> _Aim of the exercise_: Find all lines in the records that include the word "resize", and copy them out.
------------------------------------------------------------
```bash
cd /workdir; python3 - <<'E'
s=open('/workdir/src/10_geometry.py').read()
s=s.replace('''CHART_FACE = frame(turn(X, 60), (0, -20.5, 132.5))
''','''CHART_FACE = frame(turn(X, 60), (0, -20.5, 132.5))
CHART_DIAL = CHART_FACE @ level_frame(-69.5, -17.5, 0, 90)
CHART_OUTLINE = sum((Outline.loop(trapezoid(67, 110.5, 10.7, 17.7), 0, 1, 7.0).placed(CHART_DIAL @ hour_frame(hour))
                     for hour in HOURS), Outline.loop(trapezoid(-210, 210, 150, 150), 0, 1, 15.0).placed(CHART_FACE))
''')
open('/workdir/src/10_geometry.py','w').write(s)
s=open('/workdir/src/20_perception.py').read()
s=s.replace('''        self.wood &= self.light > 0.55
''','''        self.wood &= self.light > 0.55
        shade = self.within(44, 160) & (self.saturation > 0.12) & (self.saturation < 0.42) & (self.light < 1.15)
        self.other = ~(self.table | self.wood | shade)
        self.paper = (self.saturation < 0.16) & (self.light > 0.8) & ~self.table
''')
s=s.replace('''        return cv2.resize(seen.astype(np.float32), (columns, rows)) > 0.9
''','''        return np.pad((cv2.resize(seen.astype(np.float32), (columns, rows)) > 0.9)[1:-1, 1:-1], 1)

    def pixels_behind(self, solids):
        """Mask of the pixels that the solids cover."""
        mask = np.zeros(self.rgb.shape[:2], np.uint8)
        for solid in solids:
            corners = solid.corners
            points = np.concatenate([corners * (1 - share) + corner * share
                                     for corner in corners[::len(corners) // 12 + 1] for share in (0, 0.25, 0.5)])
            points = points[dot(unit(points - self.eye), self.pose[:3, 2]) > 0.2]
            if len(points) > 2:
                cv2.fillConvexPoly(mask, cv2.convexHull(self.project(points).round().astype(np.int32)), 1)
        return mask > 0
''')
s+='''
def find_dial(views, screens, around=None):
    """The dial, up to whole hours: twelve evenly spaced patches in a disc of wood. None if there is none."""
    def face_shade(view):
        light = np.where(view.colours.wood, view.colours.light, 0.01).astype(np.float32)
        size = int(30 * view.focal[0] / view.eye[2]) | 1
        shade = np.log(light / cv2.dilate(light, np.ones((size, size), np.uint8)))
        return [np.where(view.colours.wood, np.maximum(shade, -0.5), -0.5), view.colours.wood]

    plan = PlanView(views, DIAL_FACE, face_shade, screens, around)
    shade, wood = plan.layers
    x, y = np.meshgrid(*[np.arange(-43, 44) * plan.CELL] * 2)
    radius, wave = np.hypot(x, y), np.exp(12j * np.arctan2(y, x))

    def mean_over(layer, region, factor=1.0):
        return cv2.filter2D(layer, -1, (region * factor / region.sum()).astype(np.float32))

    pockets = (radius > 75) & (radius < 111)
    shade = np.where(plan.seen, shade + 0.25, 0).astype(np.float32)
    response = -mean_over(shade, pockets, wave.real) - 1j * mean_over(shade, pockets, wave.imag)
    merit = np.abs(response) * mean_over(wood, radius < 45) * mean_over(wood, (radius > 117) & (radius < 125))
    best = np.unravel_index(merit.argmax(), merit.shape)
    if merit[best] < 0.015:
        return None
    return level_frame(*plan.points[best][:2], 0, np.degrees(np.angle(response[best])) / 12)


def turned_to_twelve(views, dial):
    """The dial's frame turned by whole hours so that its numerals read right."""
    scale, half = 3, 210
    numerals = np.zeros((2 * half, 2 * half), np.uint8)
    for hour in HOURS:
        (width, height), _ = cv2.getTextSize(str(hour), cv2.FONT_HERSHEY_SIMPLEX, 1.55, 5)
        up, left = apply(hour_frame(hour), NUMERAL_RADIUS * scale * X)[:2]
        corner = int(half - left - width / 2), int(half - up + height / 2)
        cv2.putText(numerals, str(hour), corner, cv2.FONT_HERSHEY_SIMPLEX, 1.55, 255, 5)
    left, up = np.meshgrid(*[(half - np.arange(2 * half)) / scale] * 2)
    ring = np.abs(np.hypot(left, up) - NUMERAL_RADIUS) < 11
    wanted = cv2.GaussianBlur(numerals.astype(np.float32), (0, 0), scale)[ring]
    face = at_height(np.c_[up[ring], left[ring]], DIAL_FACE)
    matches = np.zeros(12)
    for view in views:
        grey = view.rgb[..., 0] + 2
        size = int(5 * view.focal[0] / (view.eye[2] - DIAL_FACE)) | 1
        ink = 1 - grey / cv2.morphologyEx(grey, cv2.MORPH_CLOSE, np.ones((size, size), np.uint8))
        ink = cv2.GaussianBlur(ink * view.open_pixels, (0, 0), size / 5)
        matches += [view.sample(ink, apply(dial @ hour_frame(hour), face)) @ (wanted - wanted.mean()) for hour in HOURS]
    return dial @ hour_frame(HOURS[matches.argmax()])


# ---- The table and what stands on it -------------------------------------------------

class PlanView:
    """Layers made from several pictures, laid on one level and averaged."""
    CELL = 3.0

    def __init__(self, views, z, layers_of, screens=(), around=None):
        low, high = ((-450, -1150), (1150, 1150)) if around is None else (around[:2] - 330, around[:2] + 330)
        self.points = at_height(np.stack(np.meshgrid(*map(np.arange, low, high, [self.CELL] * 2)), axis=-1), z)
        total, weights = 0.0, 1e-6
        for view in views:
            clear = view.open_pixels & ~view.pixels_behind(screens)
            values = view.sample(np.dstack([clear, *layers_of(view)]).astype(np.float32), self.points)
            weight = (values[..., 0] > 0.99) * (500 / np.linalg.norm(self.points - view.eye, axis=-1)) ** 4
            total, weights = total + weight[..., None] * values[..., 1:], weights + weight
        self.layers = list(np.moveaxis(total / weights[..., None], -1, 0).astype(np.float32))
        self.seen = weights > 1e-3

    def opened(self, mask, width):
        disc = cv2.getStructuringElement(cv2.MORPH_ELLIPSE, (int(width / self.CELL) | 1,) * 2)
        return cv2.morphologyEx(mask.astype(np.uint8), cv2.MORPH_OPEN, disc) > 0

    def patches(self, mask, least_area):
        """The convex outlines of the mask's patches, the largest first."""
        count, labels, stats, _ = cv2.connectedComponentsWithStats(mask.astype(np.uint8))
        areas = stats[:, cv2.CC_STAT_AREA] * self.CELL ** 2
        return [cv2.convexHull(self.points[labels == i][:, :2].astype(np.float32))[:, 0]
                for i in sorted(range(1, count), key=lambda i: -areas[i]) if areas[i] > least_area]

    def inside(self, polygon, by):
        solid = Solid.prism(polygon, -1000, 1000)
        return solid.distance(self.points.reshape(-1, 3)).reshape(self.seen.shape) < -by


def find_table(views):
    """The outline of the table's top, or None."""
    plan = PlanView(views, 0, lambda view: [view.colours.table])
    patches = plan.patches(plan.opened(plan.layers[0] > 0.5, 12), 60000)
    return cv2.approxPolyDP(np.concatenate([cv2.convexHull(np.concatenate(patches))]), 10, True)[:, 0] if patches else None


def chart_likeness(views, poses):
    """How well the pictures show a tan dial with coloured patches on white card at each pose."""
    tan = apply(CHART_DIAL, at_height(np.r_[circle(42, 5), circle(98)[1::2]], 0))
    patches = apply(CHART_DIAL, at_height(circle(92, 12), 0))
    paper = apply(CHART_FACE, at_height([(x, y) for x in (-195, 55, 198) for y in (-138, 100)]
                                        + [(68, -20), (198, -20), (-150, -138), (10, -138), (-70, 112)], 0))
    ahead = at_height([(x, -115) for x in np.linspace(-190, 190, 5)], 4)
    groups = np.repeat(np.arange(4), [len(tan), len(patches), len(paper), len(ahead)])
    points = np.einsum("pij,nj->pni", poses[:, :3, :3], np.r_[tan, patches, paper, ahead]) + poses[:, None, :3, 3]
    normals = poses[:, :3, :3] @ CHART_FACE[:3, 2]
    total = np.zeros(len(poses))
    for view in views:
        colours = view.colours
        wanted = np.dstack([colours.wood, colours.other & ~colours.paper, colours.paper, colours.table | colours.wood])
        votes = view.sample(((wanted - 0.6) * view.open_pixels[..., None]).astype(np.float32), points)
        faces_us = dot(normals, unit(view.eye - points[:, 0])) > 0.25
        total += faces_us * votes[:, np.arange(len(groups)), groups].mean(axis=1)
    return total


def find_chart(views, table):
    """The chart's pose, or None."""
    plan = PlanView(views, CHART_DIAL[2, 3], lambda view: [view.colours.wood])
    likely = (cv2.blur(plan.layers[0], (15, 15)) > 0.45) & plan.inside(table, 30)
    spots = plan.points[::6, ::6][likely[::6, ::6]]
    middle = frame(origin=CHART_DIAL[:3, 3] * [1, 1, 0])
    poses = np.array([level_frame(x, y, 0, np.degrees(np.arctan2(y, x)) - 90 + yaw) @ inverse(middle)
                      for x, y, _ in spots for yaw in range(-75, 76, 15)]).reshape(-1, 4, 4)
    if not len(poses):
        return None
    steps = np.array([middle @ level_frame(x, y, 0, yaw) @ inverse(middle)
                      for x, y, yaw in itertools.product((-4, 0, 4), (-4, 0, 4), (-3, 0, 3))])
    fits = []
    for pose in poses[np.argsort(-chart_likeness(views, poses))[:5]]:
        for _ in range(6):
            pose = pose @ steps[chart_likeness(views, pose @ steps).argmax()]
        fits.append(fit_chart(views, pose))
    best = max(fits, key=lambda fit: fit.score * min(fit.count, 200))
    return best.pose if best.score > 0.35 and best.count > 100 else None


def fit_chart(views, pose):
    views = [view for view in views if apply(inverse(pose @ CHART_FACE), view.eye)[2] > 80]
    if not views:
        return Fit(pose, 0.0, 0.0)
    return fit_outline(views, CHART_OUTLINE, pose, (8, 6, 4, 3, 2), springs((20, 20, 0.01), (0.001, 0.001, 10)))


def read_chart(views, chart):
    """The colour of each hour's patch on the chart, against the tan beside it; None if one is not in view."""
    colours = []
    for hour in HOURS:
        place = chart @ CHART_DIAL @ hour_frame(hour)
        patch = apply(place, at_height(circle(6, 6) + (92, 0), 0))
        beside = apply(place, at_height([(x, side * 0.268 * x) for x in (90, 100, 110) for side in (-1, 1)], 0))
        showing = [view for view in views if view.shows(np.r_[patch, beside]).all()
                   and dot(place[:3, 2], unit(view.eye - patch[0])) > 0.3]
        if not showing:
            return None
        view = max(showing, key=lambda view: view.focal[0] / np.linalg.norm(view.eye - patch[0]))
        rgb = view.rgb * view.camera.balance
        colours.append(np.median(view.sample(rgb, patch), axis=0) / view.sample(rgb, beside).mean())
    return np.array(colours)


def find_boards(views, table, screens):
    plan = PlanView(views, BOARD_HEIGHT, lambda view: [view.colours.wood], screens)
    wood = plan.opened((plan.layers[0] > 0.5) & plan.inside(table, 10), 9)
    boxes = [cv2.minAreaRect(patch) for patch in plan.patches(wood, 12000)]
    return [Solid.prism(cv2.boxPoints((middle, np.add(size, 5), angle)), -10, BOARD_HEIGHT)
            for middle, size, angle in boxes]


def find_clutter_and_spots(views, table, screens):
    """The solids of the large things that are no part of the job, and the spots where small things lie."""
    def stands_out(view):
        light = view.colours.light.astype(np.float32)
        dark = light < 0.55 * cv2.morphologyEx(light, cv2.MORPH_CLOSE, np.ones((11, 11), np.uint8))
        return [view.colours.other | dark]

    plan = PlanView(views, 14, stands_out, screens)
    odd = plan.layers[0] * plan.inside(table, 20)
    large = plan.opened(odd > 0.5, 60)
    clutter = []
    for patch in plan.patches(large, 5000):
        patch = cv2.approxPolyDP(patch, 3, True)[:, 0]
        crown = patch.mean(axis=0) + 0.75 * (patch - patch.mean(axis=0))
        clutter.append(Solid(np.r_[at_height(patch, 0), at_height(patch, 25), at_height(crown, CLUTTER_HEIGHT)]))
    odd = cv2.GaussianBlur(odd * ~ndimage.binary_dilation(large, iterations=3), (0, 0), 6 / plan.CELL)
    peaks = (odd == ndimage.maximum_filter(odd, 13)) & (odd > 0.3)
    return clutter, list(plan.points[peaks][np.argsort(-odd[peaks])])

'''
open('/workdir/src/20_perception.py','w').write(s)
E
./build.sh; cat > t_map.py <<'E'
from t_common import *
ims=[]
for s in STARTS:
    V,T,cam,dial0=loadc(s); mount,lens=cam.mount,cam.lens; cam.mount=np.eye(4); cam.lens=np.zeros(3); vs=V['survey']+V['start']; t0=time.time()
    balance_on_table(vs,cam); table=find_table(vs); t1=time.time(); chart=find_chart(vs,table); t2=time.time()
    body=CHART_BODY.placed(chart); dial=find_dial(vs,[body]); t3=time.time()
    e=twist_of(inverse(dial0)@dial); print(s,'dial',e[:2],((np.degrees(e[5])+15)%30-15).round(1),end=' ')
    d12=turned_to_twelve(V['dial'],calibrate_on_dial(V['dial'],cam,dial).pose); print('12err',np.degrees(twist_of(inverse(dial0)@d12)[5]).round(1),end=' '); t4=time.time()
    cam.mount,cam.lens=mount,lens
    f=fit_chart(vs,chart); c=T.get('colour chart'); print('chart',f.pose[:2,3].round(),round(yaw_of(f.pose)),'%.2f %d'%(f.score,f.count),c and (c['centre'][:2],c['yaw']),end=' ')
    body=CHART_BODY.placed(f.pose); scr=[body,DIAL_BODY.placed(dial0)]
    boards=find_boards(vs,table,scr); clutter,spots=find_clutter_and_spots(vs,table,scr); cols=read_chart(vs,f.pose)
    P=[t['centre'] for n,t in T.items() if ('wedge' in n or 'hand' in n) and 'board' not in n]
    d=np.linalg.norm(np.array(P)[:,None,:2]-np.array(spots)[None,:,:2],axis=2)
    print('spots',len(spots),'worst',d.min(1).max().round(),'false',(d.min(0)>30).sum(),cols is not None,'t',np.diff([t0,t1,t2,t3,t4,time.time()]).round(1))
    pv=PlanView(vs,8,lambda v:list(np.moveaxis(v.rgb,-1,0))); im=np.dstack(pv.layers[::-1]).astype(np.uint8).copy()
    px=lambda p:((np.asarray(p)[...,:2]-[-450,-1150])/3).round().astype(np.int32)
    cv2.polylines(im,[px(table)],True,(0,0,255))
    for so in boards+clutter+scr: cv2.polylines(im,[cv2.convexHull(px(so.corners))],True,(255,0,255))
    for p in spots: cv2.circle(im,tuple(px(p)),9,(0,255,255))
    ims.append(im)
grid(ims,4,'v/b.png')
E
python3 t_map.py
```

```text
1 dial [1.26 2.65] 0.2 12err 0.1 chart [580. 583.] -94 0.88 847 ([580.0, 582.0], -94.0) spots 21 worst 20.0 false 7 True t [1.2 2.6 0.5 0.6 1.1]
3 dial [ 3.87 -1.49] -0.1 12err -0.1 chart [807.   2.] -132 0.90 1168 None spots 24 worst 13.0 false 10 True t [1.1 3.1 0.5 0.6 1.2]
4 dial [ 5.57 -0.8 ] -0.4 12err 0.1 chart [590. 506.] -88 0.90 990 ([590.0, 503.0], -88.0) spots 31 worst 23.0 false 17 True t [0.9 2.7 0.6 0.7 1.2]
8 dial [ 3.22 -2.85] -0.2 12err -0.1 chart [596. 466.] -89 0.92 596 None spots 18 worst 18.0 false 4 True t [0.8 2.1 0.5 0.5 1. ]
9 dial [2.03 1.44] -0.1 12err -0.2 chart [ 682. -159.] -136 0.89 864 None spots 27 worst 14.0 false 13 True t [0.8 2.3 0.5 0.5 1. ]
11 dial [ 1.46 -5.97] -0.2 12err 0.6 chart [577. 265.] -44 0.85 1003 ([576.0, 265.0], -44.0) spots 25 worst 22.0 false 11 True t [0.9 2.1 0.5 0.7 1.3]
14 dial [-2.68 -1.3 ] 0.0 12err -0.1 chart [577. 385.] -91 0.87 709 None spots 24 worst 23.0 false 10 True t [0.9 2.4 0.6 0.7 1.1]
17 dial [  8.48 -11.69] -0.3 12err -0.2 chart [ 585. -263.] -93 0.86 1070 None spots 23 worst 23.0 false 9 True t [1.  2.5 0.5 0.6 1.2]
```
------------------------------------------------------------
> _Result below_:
s=s.replace('''        return cv2.resize(seen.astype(np.float32), (columns, rows)) > 0.9
''','''        return np.pad((cv2.resize(seen.astype(np.float32), (columns, rows)) > 0.9)[1:-1, 1:-1], 1)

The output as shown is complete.